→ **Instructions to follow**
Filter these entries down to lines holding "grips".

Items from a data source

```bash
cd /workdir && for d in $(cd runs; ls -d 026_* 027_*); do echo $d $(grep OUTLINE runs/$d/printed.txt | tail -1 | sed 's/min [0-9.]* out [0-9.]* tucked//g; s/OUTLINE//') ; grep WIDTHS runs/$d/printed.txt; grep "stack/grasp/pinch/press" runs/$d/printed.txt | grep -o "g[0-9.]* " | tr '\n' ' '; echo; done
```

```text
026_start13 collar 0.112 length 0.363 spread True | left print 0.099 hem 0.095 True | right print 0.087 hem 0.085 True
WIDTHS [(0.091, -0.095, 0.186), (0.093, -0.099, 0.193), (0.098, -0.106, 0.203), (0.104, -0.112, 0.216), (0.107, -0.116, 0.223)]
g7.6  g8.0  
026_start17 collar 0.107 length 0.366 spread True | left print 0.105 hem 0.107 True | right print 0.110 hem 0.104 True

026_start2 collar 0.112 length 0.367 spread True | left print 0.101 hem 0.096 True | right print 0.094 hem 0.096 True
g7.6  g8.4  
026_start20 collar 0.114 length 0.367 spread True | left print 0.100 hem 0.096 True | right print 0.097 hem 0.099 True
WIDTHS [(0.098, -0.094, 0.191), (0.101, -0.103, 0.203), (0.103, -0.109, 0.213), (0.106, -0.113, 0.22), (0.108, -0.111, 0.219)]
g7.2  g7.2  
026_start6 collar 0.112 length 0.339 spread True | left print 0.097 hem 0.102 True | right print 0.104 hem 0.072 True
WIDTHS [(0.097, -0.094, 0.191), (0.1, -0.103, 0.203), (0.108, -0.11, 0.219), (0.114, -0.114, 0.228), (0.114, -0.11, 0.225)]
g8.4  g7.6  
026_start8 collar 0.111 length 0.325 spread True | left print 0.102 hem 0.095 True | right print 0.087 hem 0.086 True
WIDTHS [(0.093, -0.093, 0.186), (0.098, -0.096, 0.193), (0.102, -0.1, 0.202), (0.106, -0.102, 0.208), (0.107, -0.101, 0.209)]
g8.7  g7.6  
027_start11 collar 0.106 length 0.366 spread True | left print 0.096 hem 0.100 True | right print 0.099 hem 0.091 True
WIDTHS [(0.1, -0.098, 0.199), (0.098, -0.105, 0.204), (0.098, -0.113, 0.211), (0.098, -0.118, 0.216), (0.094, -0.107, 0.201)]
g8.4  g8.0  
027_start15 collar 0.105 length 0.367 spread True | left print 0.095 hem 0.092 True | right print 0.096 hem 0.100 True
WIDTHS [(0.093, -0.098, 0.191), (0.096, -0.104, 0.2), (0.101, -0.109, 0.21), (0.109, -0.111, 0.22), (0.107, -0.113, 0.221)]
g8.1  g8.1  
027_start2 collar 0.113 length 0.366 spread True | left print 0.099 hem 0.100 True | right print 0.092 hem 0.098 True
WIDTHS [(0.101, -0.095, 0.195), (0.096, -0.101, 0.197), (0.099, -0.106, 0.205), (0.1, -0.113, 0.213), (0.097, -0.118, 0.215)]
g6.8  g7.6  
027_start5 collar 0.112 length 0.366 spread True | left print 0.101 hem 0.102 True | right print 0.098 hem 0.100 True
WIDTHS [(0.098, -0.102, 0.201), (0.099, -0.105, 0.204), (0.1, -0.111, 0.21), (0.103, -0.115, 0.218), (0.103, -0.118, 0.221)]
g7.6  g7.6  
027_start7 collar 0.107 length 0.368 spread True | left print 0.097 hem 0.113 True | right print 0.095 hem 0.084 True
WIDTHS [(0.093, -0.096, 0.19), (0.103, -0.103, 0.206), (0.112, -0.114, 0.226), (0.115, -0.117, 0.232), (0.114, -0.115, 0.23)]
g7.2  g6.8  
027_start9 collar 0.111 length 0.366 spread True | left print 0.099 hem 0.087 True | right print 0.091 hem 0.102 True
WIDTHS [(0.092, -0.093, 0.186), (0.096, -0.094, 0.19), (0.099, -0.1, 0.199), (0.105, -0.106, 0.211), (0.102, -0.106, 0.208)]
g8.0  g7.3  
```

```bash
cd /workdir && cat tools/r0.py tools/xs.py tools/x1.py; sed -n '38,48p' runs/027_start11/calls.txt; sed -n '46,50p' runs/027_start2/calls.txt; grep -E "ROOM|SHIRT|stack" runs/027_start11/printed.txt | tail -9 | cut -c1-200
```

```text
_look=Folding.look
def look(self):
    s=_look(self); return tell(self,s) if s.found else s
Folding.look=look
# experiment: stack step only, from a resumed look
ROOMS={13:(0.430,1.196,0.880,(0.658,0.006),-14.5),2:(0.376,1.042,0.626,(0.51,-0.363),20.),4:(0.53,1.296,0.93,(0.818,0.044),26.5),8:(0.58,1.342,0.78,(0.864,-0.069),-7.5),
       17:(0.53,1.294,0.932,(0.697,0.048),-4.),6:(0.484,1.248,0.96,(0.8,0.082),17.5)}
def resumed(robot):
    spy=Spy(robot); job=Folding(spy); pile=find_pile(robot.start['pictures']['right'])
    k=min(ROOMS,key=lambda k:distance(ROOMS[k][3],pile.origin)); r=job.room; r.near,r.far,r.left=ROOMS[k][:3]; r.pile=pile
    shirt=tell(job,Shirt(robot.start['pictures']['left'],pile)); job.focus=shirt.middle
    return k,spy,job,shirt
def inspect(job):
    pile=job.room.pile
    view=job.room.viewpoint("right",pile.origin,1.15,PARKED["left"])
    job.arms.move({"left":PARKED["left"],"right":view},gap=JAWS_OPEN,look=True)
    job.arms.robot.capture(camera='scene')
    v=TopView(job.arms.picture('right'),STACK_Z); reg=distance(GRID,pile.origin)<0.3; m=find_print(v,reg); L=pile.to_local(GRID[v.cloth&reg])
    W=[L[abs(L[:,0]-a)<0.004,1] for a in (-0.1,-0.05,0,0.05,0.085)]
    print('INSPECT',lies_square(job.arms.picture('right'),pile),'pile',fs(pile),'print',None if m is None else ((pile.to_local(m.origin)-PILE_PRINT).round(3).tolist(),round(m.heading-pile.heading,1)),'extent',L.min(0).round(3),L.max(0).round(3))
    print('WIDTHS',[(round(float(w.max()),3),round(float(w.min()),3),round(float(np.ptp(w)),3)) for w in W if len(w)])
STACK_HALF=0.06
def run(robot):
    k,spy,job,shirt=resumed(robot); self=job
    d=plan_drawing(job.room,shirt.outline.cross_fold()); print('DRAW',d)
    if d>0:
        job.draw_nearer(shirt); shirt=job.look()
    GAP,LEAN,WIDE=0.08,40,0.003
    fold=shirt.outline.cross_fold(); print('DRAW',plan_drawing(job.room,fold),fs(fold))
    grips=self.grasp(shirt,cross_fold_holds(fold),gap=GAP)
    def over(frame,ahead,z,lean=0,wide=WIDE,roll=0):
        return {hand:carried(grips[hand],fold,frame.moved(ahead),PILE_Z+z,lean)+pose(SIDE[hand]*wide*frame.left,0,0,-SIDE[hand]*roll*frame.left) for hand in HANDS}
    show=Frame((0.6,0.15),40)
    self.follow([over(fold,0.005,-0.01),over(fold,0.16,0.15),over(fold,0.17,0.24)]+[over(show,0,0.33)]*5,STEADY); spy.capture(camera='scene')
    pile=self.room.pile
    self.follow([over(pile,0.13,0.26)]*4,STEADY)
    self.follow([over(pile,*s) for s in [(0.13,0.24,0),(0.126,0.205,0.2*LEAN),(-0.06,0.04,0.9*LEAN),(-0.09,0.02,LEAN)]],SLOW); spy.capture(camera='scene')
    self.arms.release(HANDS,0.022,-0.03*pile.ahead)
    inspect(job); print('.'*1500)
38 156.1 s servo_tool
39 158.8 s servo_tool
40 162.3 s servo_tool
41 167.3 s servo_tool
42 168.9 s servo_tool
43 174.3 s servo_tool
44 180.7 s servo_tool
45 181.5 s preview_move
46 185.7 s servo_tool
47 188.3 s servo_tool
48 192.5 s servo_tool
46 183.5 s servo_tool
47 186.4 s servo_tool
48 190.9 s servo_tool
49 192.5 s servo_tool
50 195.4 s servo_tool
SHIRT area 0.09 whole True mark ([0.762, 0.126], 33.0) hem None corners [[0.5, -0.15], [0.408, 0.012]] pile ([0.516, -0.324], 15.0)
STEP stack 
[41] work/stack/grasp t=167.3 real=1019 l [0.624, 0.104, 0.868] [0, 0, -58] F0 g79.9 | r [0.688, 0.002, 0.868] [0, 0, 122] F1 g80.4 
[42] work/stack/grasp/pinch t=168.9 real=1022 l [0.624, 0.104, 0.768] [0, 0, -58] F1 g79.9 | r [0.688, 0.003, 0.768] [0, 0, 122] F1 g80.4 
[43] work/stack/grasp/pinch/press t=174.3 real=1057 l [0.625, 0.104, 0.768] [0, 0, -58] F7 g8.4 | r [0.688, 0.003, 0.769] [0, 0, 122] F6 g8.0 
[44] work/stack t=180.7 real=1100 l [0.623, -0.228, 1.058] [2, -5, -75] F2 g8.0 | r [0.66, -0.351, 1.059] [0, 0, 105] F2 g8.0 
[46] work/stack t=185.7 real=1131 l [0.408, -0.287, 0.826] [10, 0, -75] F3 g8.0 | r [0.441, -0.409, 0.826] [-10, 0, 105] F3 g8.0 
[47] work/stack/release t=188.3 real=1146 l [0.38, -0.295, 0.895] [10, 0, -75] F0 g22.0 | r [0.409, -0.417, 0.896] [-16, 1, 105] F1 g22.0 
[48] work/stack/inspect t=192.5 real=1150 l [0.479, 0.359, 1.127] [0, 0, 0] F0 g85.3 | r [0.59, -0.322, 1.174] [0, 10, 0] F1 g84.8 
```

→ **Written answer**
    grips=self.grasp(shirt,cross_fold_holds(fold),gap=GAP)
        return {hand:carried(grips[hand],fold,frame.moved(ahead),PILE_Z+z,lean)+pose(SIDE[hand]*wide*frame.left,0,0,-SIDE[hand]*roll*frame.left) for hand in HANDS}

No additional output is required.